The project extended semantic techniques normally used in large-scale IT systems to active diagnosis in open real-time embedded systems. Modeling techniques were developed to express diagnostic features, symptoms, faults and recovery actions. Distributed knowledge management methods provided relaxed consistency while ensuring real-time frameworks. Real-time inference was investigated using time-driven scheduling of diagnostic queries. The goal of query transformations, semantic transformations and goal-oriented learning was to improve schedulability and reliability. The methods and algorithms were implemented as prototypes and evaluated experimentally and analytically in terms of reliability and timeliness.
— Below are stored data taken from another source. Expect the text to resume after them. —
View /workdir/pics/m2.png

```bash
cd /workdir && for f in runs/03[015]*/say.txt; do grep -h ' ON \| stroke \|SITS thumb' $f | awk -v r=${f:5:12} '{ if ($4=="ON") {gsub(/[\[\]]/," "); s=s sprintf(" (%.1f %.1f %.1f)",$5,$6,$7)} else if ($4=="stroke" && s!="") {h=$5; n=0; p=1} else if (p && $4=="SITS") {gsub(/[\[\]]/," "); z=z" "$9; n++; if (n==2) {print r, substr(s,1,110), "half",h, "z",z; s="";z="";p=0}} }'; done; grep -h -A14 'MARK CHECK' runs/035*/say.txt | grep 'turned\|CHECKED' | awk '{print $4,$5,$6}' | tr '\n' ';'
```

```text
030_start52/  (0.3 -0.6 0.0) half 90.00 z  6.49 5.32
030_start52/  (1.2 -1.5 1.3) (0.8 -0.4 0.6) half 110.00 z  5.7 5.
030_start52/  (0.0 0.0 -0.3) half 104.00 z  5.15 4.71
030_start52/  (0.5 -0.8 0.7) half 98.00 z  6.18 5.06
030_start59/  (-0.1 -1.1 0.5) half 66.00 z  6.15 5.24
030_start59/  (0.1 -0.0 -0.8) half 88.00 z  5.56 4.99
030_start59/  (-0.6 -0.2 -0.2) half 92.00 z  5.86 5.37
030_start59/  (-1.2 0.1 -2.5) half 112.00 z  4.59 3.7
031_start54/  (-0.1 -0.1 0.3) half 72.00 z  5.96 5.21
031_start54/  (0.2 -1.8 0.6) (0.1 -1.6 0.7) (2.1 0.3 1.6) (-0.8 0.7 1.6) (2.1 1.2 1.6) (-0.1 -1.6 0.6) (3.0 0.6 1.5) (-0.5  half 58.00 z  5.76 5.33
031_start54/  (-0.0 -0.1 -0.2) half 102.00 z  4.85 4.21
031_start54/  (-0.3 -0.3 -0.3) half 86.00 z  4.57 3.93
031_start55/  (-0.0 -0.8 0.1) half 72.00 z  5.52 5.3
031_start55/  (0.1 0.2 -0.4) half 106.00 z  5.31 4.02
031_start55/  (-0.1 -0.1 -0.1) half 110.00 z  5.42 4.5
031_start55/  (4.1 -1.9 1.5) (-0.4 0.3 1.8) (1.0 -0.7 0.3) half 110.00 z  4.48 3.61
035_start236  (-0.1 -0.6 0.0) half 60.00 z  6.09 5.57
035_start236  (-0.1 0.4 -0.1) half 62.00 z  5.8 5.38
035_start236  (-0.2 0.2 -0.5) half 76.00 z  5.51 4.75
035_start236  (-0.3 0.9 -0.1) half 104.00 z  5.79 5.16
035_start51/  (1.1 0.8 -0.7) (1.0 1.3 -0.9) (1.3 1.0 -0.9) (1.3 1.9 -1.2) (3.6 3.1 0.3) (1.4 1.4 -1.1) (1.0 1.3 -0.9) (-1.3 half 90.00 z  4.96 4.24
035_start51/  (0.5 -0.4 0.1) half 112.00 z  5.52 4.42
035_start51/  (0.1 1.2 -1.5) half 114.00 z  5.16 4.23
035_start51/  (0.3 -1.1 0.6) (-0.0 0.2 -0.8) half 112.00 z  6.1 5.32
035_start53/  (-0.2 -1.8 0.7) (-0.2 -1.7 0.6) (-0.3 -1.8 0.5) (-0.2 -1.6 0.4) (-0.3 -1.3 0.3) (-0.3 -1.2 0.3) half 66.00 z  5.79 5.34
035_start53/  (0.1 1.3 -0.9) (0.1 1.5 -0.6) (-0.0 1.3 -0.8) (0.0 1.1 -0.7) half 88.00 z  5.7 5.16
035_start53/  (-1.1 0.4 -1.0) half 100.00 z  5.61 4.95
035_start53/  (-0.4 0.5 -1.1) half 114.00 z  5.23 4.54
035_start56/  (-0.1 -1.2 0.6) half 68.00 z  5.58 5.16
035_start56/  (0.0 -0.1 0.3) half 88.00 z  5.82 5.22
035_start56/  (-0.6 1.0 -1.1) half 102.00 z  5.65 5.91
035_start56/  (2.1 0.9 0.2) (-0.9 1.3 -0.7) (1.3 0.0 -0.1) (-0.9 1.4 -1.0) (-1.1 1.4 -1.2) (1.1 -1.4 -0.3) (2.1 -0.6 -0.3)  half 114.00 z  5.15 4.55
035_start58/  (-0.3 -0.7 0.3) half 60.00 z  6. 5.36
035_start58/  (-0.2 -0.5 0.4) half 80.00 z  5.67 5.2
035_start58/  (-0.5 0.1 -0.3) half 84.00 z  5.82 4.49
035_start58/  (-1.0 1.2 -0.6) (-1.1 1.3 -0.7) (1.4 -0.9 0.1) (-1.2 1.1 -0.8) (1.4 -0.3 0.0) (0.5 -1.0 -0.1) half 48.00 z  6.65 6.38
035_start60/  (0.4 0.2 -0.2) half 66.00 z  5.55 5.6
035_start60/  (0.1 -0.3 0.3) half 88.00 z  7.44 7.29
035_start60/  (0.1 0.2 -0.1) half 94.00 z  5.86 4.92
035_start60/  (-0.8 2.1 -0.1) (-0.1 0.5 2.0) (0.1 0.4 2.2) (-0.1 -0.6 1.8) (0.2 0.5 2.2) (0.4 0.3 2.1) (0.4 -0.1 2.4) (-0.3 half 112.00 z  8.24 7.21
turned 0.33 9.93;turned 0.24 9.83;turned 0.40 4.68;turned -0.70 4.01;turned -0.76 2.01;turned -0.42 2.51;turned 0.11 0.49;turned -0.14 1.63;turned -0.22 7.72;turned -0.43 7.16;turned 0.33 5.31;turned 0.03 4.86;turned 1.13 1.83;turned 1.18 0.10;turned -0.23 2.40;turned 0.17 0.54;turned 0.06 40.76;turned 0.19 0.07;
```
Important contributions that went beyond the state of the art:
- Modeling techniques for a diagnostic knowledge base
- time-controlled planning and optimization of diagnostic queries for real-time inference
- distributed knowledge base management with relaxed consistency
- goal-oriented self-learning for active diagnosis in open embedded systems
To jointly address these challenges in a framework for active diagnosis, two research fields were brought together in the project:
- the field of fault-tolerant embedded systems
- the field of knowledge-based system and semantic web technologies
The research idea of the project was to develop reliable and predictable methods for active diagnosis based on rule-based inference and semantic web technology. Semantic web services had been successfully used in standard IT applications to deal with highly dynamic and open systems, to provide semantic information and to capture relationships and dependencies.
However, there was a significant research gap, as semantic web services did not support modeling of the relevant properties for active diagnosis, nor did they allow conclusions to be drawn about real-time guarantees or adaptive learning behavior.
Therefore, the development of a diagnostic ontology was proposed for the time-driven scheduling of rule executions of an ODRE system, dynamic knowledge management and self-learning techniques to fulfill the requirements of open assumptions, real-time and reliability, and to be able to experimentally and analytically evaluate reliability and timeliness.